L'objectif 23mm est l'équivalent à un 35mm sur un capteur 24×36 plein format, le discret objectif Fujinon Super EBC F2.0 fait des merveilles dès sa plus grande ouverture.

La netteté est bien présente au centre, mais un peu moins sur les bords. Le bokeh est beau et progressif.

Le X100S couplé à ce petit objectif 23mm F2 (≃35mm) sont passe-partout. Personne ne vous verra venir, y compris les volatiles, pourtant assez craintifs.

Autre avantage, l’appareil est parfaitement silencieux si vous éteignez tous les bips via le menu.

Seul bémol, à pleine ouverture, les zones claires sont assez moutonneuses et peu précises.

En raison de ses nombreuses qualités, le Fuji X100S peut servir à peu près partout et pour tous les types de reportages. Évitez toutefois les courses de F1…

Il est idéal pour la photo de rue grâce à sa discrétion et son objectif 23mm à tout faire.

Il est très facilement transportable.

Il est aussi possible de l’employer en studio — je ne l’ai pas encore fait, mais ça ne saurait tarder.

Je l’ai utilisé, en complément du D4, lors d’un mariage. Il s’en est très bien tiré. Je suis parvenu à réaliser des images que je n’aurais pas pu faire avec le D4 à cause de sa taille. Les gens sont vite intimidés en face du monstre D4.

J’aime

  • Qualité des images
  • Fabrication
  • Look
  • AF performant
  • Prise en main
  • Poids
  • Discrétion

Je n’aime pas

  • Son prix même s’il le vaut. En dessous de 1000 €, ce serait préférable.
  • Quelques fonctions devraient être accessibles plus rapidement, mais je cherche la petite bête.

Le Fujifilm X100S n’est pas un outil bon marché — entre 1000 et 1150 € dans les bonnes crémeries. Il ne s’agit pas, selon moi, d’un appareil compact.
Les individus le placent dans les hybrides, même si je n’aime pas les classements…
C’est un engin un peu à part, tout comme ses frères de la série X chez Fuji.

Son look attire immédiatement les gens qui l’auront remarqué vers vous, car il détonne dans le paysage.

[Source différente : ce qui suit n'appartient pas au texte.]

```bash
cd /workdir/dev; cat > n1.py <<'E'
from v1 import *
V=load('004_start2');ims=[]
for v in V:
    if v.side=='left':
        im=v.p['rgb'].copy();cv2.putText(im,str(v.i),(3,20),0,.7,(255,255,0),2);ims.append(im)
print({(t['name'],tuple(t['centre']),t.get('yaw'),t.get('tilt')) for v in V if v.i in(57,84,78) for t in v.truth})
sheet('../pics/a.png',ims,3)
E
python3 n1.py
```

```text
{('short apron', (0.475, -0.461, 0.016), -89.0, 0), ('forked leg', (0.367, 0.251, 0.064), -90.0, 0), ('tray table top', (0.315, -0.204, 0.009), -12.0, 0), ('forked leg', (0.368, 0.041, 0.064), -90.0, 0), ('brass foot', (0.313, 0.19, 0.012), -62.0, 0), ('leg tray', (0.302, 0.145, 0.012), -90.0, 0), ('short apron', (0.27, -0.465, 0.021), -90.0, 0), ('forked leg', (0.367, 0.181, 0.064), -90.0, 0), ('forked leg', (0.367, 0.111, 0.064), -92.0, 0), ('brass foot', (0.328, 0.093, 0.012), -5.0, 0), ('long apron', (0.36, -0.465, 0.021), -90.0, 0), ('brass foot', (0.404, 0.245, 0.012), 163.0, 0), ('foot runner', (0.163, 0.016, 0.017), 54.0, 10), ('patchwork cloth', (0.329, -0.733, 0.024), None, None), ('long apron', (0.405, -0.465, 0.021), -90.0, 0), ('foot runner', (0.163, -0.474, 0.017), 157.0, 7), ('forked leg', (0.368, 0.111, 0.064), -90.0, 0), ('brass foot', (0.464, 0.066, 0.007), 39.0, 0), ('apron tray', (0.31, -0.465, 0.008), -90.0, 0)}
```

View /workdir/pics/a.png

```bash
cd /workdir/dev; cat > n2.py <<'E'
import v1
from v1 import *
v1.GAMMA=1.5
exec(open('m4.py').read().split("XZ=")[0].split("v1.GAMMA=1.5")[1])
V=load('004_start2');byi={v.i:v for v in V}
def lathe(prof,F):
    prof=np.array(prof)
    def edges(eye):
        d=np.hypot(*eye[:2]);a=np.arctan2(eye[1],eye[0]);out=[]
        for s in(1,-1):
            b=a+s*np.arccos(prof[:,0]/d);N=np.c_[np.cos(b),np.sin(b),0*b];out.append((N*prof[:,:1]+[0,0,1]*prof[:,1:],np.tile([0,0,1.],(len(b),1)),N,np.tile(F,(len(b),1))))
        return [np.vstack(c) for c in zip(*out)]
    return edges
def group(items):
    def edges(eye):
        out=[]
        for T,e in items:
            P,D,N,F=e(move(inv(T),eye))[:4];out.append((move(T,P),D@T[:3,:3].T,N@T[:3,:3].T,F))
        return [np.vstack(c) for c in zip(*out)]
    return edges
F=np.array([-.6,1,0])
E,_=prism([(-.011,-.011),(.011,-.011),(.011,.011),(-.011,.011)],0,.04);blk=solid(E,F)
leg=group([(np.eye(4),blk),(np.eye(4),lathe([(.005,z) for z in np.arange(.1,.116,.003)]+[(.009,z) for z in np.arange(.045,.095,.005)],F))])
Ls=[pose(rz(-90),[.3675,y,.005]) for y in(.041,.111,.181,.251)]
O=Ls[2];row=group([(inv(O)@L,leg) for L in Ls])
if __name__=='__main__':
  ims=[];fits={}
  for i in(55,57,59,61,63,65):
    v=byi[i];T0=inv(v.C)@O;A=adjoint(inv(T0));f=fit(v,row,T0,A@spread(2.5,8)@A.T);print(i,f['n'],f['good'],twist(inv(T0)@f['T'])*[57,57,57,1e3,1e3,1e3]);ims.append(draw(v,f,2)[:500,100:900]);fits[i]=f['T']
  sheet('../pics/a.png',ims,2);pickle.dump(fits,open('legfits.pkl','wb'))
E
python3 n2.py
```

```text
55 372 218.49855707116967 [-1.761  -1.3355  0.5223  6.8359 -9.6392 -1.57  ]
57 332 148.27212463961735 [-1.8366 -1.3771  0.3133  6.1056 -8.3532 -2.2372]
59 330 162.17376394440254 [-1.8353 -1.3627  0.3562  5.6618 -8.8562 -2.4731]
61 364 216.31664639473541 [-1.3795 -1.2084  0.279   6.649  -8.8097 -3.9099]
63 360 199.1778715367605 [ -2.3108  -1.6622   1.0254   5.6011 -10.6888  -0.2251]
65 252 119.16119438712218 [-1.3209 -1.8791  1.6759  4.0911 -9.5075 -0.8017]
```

Le photographe américain Zack Arias dit que les reflex sont morts et que c’est le meilleur appareil qu’il ait jamais eu. Je n’irai pas aussi loin, mais il se classe directement dans mon top 3. Portabilité, discrétion, qualité des images et réactivité.

Le X100s ne plaira pas à tout le monde, car il implique de changer sa manière de penser et prendre des photos. Il demande du travail et du temps pour composer l’image, mais rien ne vous empêche de faire des photos à la volée.

Un excellent appareil et une très bonne surprise !

Ma note sur 5

  • Performances : 4
  • Qualité d’image : 5
  • Fabrication : 5
  • Facilité d’utilisation : 4
  • Autofocus : 4
  • Côté cœur : 4
  • Prix : 3

Ecrit et publié par Frédéric Frognier, le 12.08.2013. Tous droits réservés.